Jednak stomatologia to niejedyna dziedzina, w której innowacyjne implanty mogłyby znaleźć zastosowanie.
– Potencjał regeneracyjny dziąsła jest na tyle duży, że mamy nadzieję na wyhodowanie z niego także zupełnie innych zawiązków tkanek. Nasze największe plany dotyczą tkanki nerwowej. Taką wyhodowaną w warunkach laboratoryjnych tkankę moglibyśmy wykorzystywać do przeszczepów np. nerwów obwodowych czy w przeszczepów w obrębie rdzenia kręgowego u osób sparaliżowanych – opowiada dr Gadomska-Gajadhur.
Także tkankę chrzęstną można z powodzeniem hodować w warunkach laboratoryjnych. – To rozwiązanie idealne do przeszczepów chrzęstnych w obrębie stawów, np. u sportowców, którzy często mają duże ubytki chrząstki. Pobieralibyśmy fragment dziąsła od takiego pacjenta, przez kilka tygodni hodowali w laboratorium zgodnie z opisanymi wcześniej procedurami, a następnie wszczepiali gotowy implant o 100-procentowej zgodności tkankowej – mówi badaczka.

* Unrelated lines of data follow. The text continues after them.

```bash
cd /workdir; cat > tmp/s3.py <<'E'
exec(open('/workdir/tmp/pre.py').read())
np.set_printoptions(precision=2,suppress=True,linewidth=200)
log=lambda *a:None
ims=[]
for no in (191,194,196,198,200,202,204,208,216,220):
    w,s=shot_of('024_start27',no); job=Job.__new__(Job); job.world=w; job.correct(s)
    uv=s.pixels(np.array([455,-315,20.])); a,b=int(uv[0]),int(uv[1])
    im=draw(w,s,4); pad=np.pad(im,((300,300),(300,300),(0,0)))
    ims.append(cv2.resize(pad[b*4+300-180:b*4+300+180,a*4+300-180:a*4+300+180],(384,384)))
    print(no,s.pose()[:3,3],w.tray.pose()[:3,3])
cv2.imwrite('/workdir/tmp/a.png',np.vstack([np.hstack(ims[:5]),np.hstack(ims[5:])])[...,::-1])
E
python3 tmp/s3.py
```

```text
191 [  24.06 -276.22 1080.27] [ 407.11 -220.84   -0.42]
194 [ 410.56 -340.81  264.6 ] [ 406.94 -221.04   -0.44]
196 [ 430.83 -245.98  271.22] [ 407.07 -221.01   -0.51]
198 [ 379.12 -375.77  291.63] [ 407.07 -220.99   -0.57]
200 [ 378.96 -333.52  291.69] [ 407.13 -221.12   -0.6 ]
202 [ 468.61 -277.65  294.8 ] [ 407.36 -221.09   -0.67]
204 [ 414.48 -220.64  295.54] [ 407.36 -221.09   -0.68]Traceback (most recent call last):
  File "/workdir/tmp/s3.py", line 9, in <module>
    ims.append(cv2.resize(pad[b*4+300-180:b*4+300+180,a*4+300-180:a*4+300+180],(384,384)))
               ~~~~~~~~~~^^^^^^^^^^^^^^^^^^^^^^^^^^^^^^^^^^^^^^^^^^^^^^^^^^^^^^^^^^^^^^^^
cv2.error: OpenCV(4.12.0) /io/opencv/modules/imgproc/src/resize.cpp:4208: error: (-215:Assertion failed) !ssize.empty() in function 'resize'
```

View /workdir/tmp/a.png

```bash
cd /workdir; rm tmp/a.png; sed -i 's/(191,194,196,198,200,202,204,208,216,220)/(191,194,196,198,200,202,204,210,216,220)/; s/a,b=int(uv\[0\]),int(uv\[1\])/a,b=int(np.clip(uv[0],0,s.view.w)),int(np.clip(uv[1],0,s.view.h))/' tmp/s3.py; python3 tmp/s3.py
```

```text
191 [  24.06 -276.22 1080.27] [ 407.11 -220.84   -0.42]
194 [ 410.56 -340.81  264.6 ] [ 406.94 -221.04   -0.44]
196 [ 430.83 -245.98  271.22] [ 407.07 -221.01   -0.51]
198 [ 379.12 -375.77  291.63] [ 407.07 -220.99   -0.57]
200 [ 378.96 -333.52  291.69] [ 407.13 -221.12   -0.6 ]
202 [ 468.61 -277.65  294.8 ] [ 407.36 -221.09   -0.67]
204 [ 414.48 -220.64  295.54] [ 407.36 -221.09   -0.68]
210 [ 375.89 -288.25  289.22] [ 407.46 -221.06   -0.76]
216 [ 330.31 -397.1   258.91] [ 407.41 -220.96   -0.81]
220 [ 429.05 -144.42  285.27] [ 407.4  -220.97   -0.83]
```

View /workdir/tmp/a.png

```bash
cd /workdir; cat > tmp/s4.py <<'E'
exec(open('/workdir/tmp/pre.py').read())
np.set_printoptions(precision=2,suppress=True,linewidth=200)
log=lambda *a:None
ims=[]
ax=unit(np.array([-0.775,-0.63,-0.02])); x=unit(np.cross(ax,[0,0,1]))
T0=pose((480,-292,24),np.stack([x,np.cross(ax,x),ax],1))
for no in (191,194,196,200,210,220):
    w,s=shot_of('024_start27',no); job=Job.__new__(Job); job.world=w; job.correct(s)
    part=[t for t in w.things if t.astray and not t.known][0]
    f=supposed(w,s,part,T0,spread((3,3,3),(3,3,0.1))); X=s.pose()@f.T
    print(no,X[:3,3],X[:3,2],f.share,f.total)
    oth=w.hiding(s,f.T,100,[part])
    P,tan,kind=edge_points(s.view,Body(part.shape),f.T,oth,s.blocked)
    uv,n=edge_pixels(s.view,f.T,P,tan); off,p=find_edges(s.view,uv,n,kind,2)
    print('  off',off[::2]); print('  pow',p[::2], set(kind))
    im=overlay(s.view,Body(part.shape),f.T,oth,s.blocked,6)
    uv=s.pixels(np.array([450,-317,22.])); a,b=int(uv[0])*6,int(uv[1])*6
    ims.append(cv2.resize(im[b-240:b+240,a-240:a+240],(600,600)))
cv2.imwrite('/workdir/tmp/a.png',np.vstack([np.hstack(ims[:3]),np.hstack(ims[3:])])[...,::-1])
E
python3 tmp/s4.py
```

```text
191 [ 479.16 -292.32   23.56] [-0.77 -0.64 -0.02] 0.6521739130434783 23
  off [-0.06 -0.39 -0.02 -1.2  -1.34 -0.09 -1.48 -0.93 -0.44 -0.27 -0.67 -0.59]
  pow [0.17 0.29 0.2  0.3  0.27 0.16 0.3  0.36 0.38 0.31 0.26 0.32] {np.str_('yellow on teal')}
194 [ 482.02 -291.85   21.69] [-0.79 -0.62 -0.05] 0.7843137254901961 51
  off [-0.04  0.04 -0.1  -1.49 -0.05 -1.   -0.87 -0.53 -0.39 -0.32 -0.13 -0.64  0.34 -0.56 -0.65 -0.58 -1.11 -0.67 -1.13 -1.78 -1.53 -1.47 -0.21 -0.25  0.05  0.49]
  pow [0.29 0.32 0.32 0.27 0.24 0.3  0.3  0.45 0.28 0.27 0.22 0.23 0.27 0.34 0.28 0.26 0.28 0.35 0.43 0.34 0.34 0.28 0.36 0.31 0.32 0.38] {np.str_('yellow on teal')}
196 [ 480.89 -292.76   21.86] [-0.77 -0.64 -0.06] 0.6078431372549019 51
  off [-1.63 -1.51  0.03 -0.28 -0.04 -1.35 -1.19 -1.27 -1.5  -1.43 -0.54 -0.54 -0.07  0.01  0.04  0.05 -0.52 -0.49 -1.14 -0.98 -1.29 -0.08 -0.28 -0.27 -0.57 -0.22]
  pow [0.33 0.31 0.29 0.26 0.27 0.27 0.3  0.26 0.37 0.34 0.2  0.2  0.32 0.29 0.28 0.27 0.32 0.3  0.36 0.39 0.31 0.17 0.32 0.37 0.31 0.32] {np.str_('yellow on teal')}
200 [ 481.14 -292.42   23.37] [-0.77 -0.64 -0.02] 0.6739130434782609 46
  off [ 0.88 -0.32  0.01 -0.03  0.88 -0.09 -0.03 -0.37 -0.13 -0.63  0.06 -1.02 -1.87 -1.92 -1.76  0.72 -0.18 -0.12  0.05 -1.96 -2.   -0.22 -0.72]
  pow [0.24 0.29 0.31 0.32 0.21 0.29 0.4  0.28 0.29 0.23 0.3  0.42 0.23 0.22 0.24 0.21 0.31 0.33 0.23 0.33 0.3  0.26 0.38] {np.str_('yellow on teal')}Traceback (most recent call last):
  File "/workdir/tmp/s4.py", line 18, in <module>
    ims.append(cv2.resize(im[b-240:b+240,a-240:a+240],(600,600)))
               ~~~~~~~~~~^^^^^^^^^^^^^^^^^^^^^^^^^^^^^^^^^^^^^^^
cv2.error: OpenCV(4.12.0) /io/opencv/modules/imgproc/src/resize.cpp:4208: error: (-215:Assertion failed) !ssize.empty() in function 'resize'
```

Projekt SteamScaf ma potrwać do końca przyszłego roku. – Jeśli wszystko pójdzie po naszej myśli, zakończą go badania przedkliniczne, a następnie kliniczne. Nie mamy jeszcze środków, bo to niezwykle kosztowne procedury, za to mamy już całą listę chętnych do badań klinicznych – podsumowuje autorka projektu.